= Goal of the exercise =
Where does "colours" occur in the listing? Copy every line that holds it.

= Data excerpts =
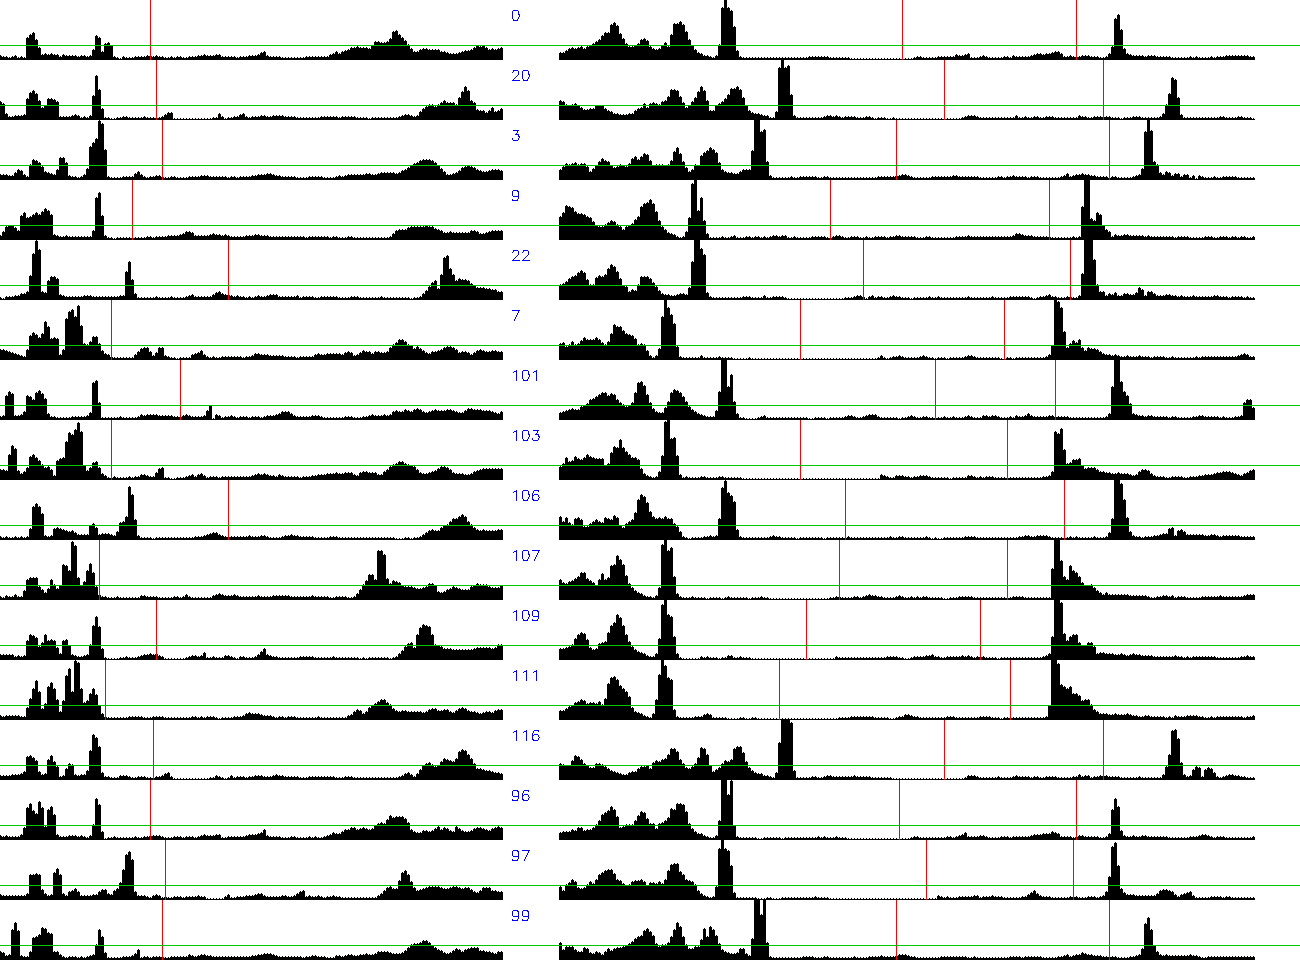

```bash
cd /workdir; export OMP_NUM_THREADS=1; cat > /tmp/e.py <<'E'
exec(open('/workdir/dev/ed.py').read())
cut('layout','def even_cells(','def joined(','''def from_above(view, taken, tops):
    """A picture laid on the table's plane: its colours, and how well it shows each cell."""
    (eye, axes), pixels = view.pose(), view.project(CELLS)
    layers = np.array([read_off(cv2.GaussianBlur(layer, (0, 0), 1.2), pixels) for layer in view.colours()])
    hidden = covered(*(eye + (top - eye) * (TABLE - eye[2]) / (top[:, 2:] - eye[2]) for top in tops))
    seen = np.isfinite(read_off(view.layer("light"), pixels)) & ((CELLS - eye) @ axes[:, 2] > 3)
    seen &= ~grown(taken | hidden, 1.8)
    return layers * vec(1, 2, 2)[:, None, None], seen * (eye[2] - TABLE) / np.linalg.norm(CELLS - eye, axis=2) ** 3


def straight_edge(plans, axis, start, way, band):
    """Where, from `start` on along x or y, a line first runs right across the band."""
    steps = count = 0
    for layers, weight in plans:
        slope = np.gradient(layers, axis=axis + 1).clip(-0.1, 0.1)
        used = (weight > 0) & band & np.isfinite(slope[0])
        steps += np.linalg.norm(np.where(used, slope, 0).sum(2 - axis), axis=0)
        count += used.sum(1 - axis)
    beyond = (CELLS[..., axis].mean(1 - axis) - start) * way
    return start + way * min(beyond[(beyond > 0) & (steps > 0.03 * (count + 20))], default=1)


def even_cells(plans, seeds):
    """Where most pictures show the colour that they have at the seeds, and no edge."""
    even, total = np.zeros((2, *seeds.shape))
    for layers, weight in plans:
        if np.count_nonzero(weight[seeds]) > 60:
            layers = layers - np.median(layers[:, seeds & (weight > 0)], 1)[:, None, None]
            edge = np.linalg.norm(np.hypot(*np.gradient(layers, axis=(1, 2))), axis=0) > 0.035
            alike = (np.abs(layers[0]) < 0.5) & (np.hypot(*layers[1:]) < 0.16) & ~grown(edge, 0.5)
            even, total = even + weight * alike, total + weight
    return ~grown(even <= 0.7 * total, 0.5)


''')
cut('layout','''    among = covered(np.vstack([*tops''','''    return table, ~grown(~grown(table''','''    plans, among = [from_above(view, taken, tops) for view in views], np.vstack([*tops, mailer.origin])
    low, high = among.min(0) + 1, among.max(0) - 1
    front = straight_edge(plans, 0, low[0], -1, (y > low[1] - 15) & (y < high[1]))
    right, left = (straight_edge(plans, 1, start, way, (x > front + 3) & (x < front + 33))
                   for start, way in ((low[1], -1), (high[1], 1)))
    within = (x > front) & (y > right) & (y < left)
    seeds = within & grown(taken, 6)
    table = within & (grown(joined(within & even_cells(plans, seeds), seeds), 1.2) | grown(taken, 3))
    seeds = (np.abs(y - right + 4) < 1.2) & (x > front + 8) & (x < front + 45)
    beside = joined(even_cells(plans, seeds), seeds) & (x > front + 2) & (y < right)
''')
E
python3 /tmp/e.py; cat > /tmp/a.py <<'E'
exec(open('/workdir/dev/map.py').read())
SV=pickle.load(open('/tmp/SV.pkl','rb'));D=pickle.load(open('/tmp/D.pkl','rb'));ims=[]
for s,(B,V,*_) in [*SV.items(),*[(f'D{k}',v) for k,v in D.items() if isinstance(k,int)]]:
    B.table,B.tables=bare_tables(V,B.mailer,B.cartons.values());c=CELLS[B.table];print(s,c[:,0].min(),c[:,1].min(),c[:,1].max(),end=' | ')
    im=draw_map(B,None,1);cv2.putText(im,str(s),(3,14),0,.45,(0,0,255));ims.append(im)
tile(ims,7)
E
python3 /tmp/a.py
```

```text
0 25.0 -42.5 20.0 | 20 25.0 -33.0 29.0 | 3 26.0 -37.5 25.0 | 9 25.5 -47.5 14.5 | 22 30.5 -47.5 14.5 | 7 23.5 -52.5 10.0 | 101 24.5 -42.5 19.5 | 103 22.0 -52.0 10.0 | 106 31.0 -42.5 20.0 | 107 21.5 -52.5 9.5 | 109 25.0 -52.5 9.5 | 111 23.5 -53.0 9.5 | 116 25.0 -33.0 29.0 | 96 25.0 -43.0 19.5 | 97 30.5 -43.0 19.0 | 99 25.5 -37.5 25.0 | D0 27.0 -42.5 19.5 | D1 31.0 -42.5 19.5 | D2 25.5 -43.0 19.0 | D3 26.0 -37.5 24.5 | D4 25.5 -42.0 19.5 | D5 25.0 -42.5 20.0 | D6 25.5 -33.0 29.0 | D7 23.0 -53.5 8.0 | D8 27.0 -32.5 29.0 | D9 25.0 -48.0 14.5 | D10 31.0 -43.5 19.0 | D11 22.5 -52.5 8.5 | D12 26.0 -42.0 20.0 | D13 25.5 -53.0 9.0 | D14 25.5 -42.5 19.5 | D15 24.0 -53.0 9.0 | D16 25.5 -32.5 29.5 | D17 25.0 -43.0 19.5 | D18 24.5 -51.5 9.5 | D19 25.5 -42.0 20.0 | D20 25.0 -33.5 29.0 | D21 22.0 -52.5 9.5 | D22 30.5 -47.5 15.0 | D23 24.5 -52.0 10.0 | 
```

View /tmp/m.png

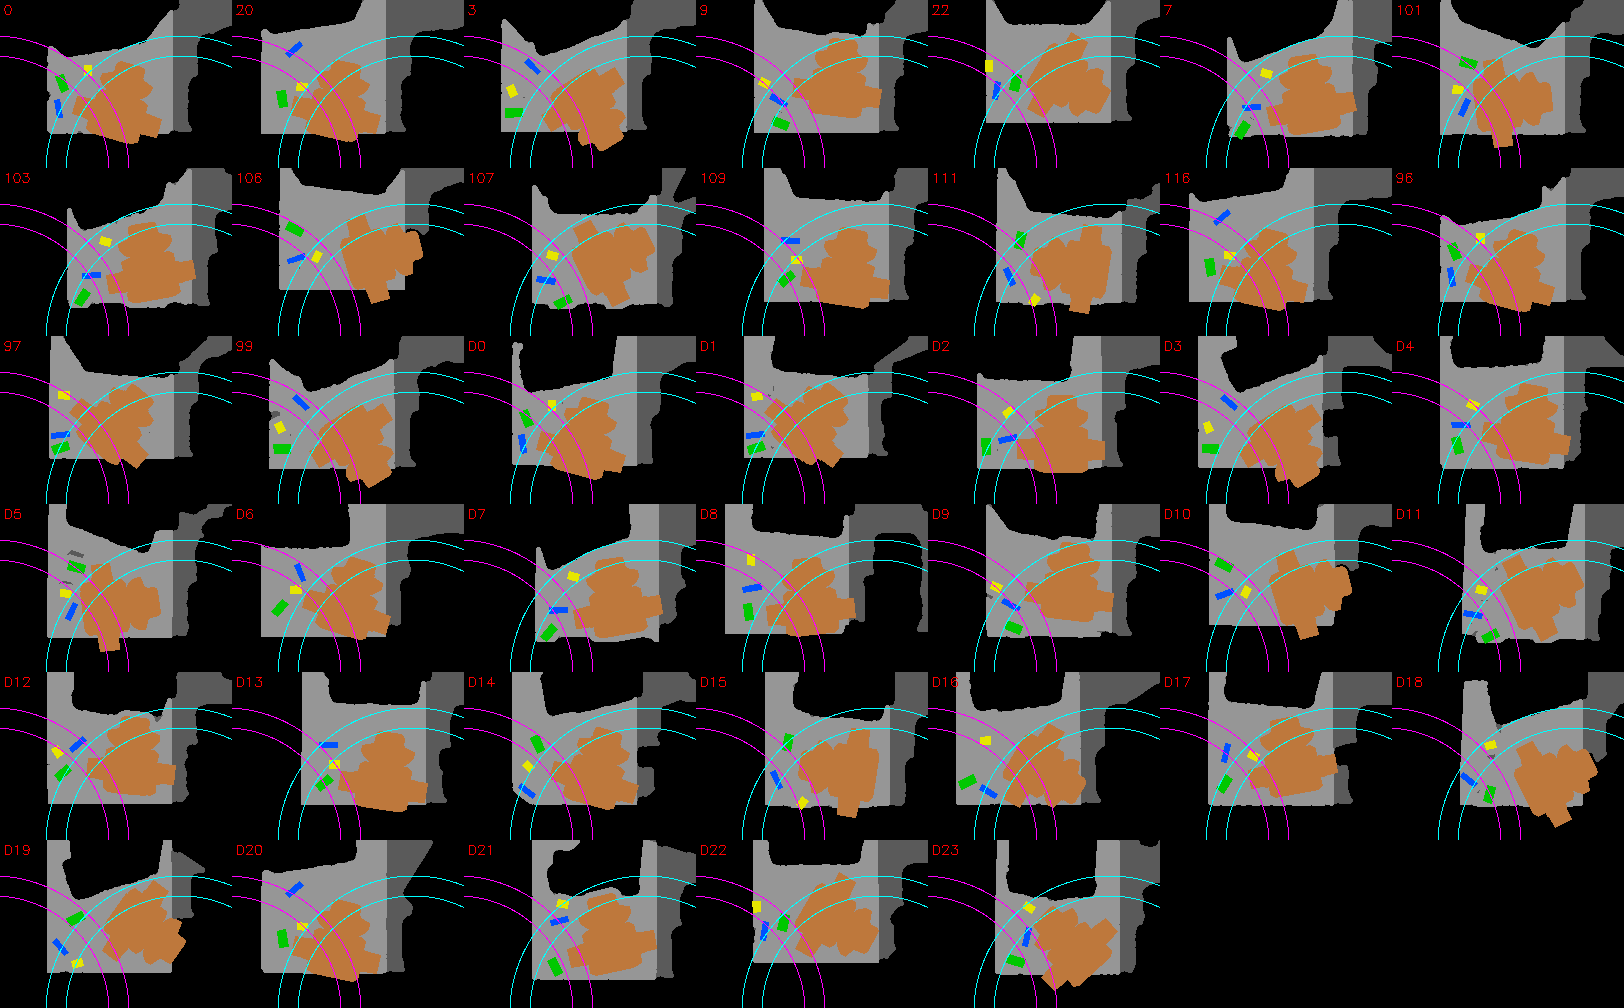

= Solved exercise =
    """A picture laid on the table's plane: its colours, and how well it shows each cell."""
    layers = np.array([read_off(cv2.GaussianBlur(layer, (0, 0), 1.2), pixels) for layer in view.colours()])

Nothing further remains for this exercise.